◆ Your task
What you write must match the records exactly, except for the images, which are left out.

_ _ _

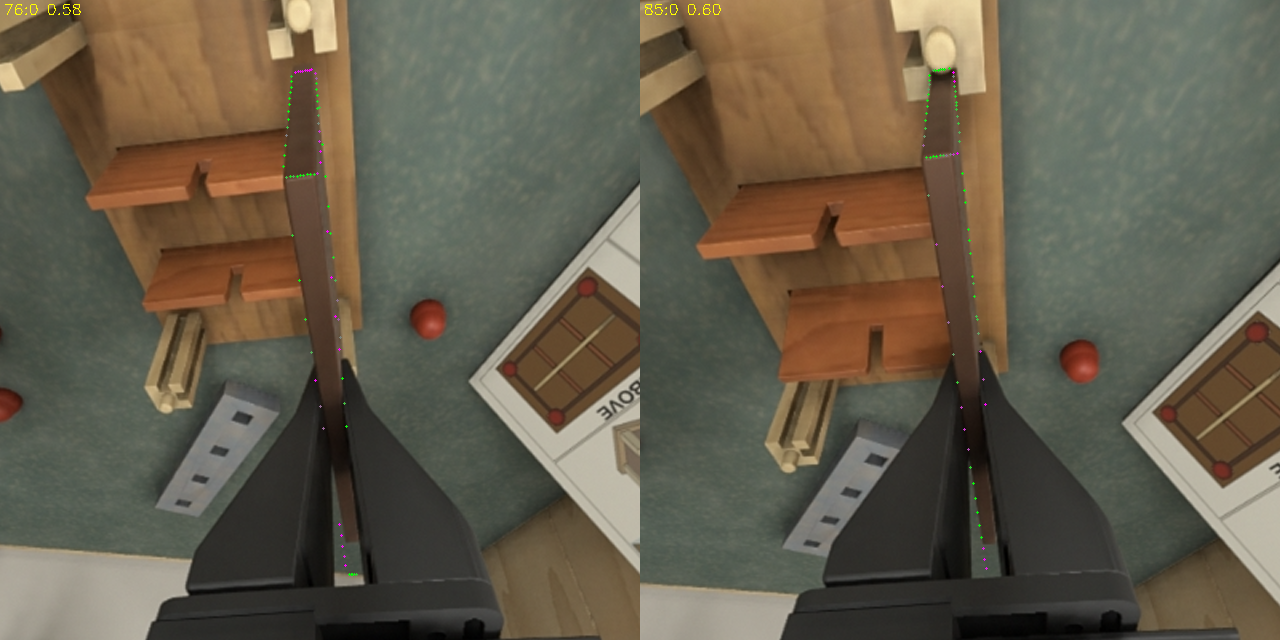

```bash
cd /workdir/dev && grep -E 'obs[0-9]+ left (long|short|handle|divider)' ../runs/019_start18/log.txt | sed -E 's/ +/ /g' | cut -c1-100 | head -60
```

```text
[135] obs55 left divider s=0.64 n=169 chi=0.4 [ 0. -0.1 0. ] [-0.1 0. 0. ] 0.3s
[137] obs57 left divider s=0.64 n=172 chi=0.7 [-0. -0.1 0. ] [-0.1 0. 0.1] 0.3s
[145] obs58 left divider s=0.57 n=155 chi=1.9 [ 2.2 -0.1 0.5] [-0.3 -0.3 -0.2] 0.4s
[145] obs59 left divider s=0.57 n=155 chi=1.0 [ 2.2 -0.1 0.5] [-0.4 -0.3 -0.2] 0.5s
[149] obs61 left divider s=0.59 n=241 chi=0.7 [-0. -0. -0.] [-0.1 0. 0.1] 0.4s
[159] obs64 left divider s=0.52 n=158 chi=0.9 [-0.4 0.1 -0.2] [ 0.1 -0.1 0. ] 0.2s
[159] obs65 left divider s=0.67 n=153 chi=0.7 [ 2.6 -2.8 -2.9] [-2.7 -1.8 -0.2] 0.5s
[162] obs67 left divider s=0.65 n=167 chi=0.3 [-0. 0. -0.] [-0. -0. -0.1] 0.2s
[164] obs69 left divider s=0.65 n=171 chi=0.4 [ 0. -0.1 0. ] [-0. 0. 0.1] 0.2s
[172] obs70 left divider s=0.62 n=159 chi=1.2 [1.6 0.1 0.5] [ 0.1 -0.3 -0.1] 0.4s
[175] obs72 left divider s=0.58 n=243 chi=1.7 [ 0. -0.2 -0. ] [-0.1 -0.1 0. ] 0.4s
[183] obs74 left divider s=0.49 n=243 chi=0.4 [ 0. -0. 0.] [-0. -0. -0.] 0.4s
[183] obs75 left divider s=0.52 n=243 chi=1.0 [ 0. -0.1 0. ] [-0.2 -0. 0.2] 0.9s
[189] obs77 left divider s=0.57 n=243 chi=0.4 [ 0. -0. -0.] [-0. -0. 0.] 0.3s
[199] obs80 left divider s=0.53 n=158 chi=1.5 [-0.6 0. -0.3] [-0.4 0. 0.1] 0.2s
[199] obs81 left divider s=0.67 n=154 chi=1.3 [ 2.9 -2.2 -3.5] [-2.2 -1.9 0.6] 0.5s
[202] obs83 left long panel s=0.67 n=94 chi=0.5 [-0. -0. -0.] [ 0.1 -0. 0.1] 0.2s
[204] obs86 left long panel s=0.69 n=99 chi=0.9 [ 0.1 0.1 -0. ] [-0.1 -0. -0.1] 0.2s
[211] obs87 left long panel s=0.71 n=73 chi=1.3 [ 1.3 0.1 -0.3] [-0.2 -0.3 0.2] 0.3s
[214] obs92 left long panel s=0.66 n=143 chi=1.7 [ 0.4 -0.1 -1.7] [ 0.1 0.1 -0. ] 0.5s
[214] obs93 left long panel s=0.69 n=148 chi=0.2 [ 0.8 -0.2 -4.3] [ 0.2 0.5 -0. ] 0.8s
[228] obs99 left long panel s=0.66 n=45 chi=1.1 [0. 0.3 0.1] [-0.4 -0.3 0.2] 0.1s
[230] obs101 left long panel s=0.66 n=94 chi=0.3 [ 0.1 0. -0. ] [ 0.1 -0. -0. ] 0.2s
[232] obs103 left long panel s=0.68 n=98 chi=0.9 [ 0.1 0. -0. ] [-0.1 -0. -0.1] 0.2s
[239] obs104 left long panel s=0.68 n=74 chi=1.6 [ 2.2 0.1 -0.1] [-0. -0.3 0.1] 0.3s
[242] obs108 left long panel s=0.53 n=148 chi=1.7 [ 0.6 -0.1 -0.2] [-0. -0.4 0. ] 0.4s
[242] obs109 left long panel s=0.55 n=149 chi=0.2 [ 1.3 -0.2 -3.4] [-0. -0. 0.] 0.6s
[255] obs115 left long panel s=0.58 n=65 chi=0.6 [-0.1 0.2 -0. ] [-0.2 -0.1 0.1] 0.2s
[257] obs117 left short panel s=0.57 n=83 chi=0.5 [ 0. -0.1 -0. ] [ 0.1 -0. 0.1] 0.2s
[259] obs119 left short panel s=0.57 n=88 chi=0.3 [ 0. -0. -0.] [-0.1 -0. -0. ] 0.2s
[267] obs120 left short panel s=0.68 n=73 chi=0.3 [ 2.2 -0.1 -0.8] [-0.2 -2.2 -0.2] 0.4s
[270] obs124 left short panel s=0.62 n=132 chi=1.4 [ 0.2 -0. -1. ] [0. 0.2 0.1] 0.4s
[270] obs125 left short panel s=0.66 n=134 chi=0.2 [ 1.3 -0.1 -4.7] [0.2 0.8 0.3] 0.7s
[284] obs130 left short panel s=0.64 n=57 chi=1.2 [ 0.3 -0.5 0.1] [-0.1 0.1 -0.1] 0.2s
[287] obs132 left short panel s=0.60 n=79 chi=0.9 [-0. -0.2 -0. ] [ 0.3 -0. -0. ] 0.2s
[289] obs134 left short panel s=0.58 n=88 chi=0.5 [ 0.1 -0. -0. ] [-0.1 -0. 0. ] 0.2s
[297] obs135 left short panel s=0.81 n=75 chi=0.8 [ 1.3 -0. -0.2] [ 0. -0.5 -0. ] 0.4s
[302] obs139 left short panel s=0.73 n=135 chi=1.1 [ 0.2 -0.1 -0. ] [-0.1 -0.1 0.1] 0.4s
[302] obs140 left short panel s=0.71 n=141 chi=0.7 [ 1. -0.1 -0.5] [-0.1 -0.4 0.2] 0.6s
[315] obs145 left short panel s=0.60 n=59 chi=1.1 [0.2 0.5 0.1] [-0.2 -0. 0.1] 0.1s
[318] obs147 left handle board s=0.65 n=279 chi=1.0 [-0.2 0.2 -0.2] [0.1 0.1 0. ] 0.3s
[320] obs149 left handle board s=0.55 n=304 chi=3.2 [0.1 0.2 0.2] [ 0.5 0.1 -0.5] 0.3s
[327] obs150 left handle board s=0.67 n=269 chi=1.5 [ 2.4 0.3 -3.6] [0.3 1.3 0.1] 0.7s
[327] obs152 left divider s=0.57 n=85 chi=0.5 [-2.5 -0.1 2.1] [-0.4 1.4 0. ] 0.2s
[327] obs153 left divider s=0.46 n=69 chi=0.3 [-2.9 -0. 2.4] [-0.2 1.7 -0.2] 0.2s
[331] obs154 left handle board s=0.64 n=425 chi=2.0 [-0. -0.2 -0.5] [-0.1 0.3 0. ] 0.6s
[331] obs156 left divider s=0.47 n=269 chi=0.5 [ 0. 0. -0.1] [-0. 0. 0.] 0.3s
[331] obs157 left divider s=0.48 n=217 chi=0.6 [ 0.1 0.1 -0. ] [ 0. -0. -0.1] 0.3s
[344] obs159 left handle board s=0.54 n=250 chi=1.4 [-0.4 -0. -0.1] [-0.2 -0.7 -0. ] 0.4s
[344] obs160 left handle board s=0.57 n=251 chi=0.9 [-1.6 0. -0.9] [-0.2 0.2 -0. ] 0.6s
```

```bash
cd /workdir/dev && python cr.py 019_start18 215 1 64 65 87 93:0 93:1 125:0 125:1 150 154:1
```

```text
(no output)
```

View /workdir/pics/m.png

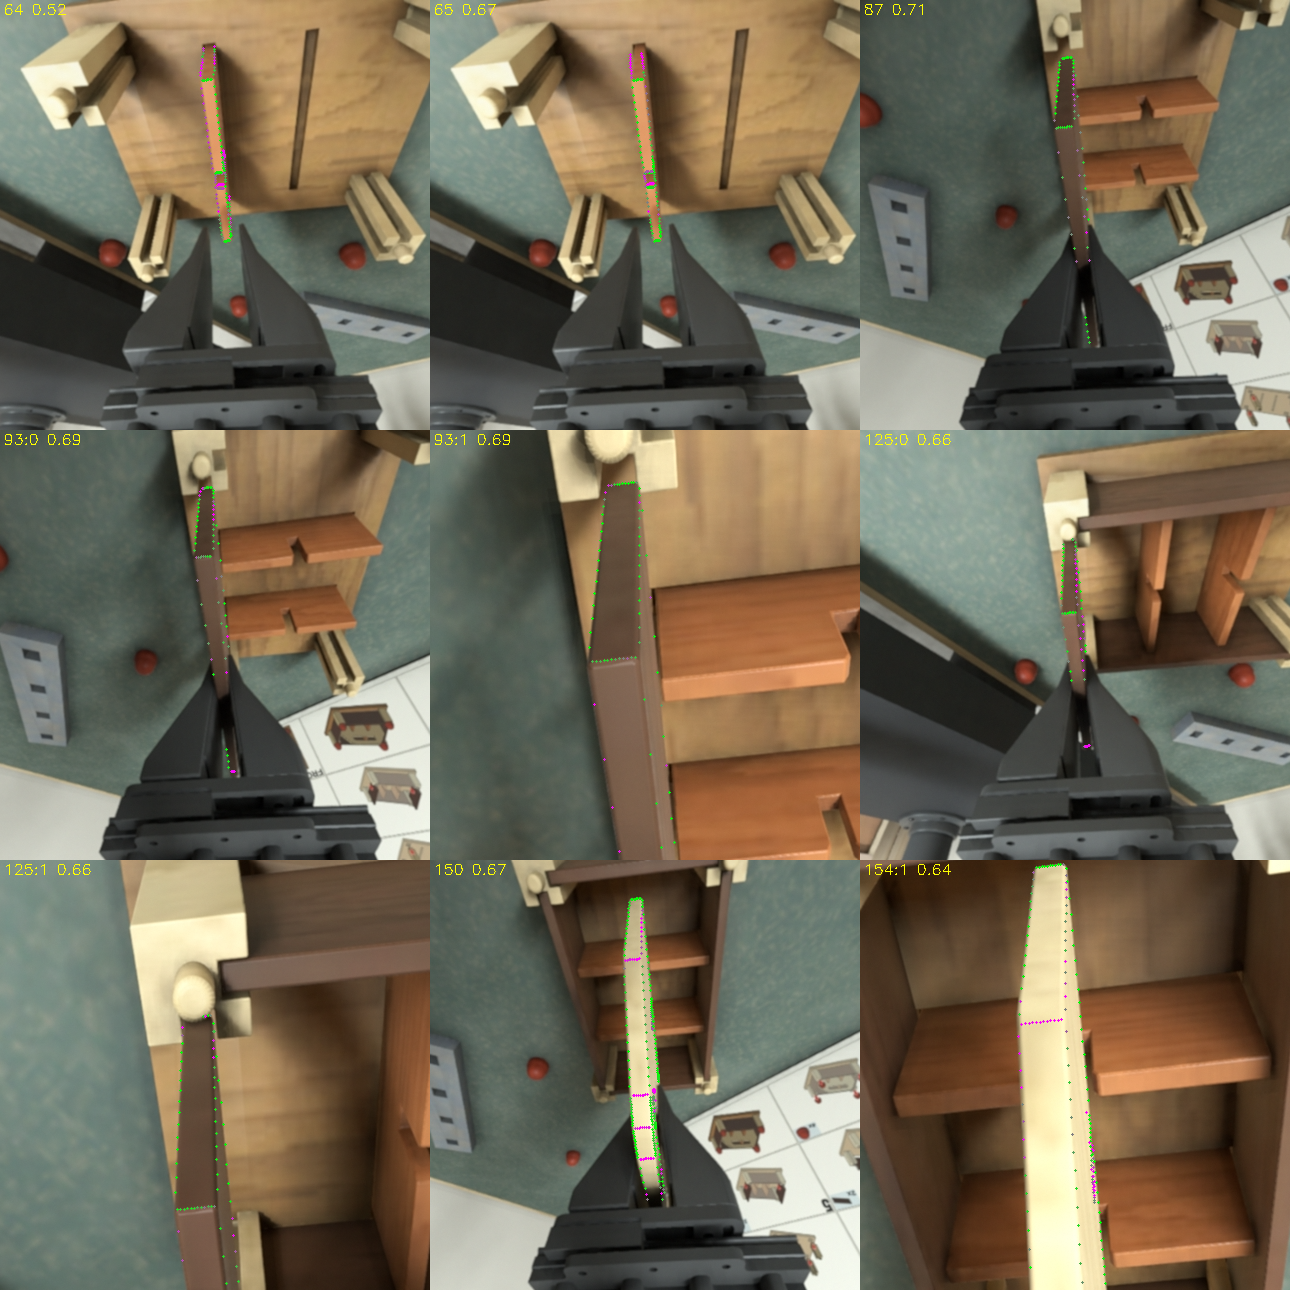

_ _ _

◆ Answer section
```bash
cd /workdir/dev && grep -E 'obs[0-9]+ left (long|short|handle|divider)' ../runs/019_start18/log.txt | sed -E 's/ +/ /g' | cut -c1-100 | head -60
```

```text
[135] obs55 left divider s=0.64 n=169 chi=0.4 [ 0. -0.1 0. ] [-0.1 0. 0. ] 0.3s
[137] obs57 left divider s=0.64 n=172 chi=0.7 [-0. -0.1 0. ] [-0.1 0. 0.1] 0.3s
[145] obs58 left divider s=0.57 n=155 chi=1.9 [ 2.2 -0.1 0.5] [-0.3 -0.3 -0.2] 0.4s
[145] obs59 left divider s=0.57 n=155 chi=1.0 [ 2.2 -0.1 0.5] [-0.4 -0.3 -0.2] 0.5s
[149] obs61 left divider s=0.59 n=241 chi=0.7 [-0. -0. -0.] [-0.1 0. 0.1] 0.4s
[159] obs64 left divider s=0.52 n=158 chi=0.9 [-0.4 0.1 -0.2] [ 0.1 -0.1 0. ] 0.2s
[159] obs65 left divider s=0.67 n=153 chi=0.7 [ 2.6 -2.8 -2.9] [-2.7 -1.8 -0.2] 0.5s
[162] obs67 left divider s=0.65 n=167 chi=0.3 [-0. 0. -0.] [-0. -0. -0.1] 0.2s
[164] obs69 left divider s=0.65 n=171 chi=0.4 [ 0. -0.1 0. ] [-0. 0. 0.1] 0.2s
[172] obs70 left divider s=0.62 n=159 chi=1.2 [1.6 0.1 0.5] [ 0.1 -0.3 -0.1] 0.4s
[175] obs72 left divider s=0.58 n=243 chi=1.7 [ 0. -0.2 -0. ] [-0.1 -0.1 0. ] 0.4s
[183] obs74 left divider s=0.49 n=243 chi=0.4 [ 0. -0. 0.] [-0. -0. -0.] 0.4s
[183] obs75 left divider s=0.52 n=243 chi=1.0 [ 0. -0.1 0. ] [-0.2 -0. 0.2] 0.9s
[189] obs77 left divider s=0.57 n=243 chi=0.4 [ 0. -0. -0.] [-0. -0. 0.] 0.3s
[199] obs80 left divider s=0.53 n=158 chi=1.5 [-0.6 0. -0.3] [-0.4 0. 0.1] 0.2s
[199] obs81 left divider s=0.67 n=154 chi=1.3 [ 2.9 -2.2 -3.5] [-2.2 -1.9 0.6] 0.5s
[202] obs83 left long panel s=0.67 n=94 chi=0.5 [-0. -0. -0.] [ 0.1 -0. 0.1] 0.2s
[204] obs86 left long panel s=0.69 n=99 chi=0.9 [ 0.1 0.1 -0. ] [-0.1 -0. -0.1] 0.2s
[211] obs87 left long panel s=0.71 n=73 chi=1.3 [ 1.3 0.1 -0.3] [-0.2 -0.3 0.2] 0.3s
[214] obs92 left long panel s=0.66 n=143 chi=1.7 [ 0.4 -0.1 -1.7] [ 0.1 0.1 -0. ] 0.5s
[214] obs93 left long panel s=0.69 n=148 chi=0.2 [ 0.8 -0.2 -4.3] [ 0.2 0.5 -0. ] 0.8s
[228] obs99 left long panel s=0.66 n=45 chi=1.1 [0. 0.3 0.1] [-0.4 -0.3 0.2] 0.1s
[230] obs101 left long panel s=0.66 n=94 chi=0.3 [ 0.1 0. -0. ] [ 0.1 -0. -0. ] 0.2s
[232] obs103 left long panel s=0.68 n=98 chi=0.9 [ 0.1 0. -0. ] [-0.1 -0. -0.1] 0.2s
[239] obs104 left long panel s=0.68 n=74 chi=1.6 [ 2.2 0.1 -0.1] [-0. -0.3 0.1] 0.3s
[242] obs108 left long panel s=0.53 n=148 chi=1.7 [ 0.6 -0.1 -0.2] [-0. -0.4 0. ] 0.4s
[242] obs109 left long panel s=0.55 n=149 chi=0.2 [ 1.3 -0.2 -3.4] [-0. -0. 0.] 0.6s
[255] obs115 left long panel s=0.58 n=65 chi=0.6 [-0.1 0.2 -0. ] [-0.2 -0.1 0.1] 0.2s
[257] obs117 left short panel s=0.57 n=83 chi=0.5 [ 0. -0.1 -0. ] [ 0.1 -0. 0.1] 0.2s
[259] obs119 left short panel s=0.57 n=88 chi=0.3 [ 0. -0. -0.] [-0.1 -0. -0. ] 0.2s
[267] obs120 left short panel s=0.68 n=73 chi=0.3 [ 2.2 -0.1 -0.8] [-0.2 -2.2 -0.2] 0.4s
[270] obs124 left short panel s=0.62 n=132 chi=1.4 [ 0.2 -0. -1. ] [0. 0.2 0.1] 0.4s
[270] obs125 left short panel s=0.66 n=134 chi=0.2 [ 1.3 -0.1 -4.7] [0.2 0.8 0.3] 0.7s
[284] obs130 left short panel s=0.64 n=57 chi=1.2 [ 0.3 -0.5 0.1] [-0.1 0.1 -0.1] 0.2s
[287] obs132 left short panel s=0.60 n=79 chi=0.9 [-0. -0.2 -0. ] [ 0.3 -0. -0. ] 0.2s
[289] obs134 left short panel s=0.58 n=88 chi=0.5 [ 0.1 -0. -0. ] [-0.1 -0. 0. ] 0.2s
[297] obs135 left short panel s=0.81 n=75 chi=0.8 [ 1.3 -0. -0.2] [ 0. -0.5 -0. ] 0.4s
[302] obs139 left short panel s=0.73 n=135 chi=1.1 [ 0.2 -0.1 -0. ] [-0.1 -0.1 0.1] 0.4s
[302] obs140 left short panel s=0.71 n=141 chi=0.7 [ 1. -0.1 -0.5] [-0.1 -0.4 0.2] 0.6s
[315] obs145 left short panel s=0.60 n=59 chi=1.1 [0.2 0.5 0.1] [-0.2 -0. 0.1] 0.1s
[318] obs147 left handle board s=0.65 n=279 chi=1.0 [-0.2 0.2 -0.2] [0.1 0.1 0. ] 0.3s
[320] obs149 left handle board s=0.55 n=304 chi=3.2 [0.1 0.2 0.2] [ 0.5 0.1 -0.5] 0.3s
[327] obs150 left handle board s=0.67 n=269 chi=1.5 [ 2.4 0.3 -3.6] [0.3 1.3 0.1] 0.7s
[327] obs152 left divider s=0.57 n=85 chi=0.5 [-2.5 -0.1 2.1] [-0.4 1.4 0. ] 0.2s
[327] obs153 left divider s=0.46 n=69 chi=0.3 [-2.9 -0. 2.4] [-0.2 1.7 -0.2] 0.2s
[331] obs154 left handle board s=0.64 n=425 chi=2.0 [-0. -0.2 -0.5] [-0.1 0.3 0. ] 0.6s
[331] obs156 left divider s=0.47 n=269 chi=0.5 [ 0. 0. -0.1] [-0. 0. 0.] 0.3s
[331] obs157 left divider s=0.48 n=217 chi=0.6 [ 0.1 0.1 -0. ] [ 0. -0. -0.1] 0.3s
[344] obs159 left handle board s=0.54 n=250 chi=1.4 [-0.4 -0. -0.1] [-0.2 -0.7 -0. ] 0.4s
[344] obs160 left handle board s=0.57 n=251 chi=0.9 [-1.6 0. -0.9] [-0.2 0.2 -0. ] 0.6s
```

```bash
cd /workdir/dev && python cr.py 019_start18 215 1 64 65 87 93:0 93:1 125:0 125:1 150 154:1
```

```text
(no output)
```

View /workdir/pics/m.png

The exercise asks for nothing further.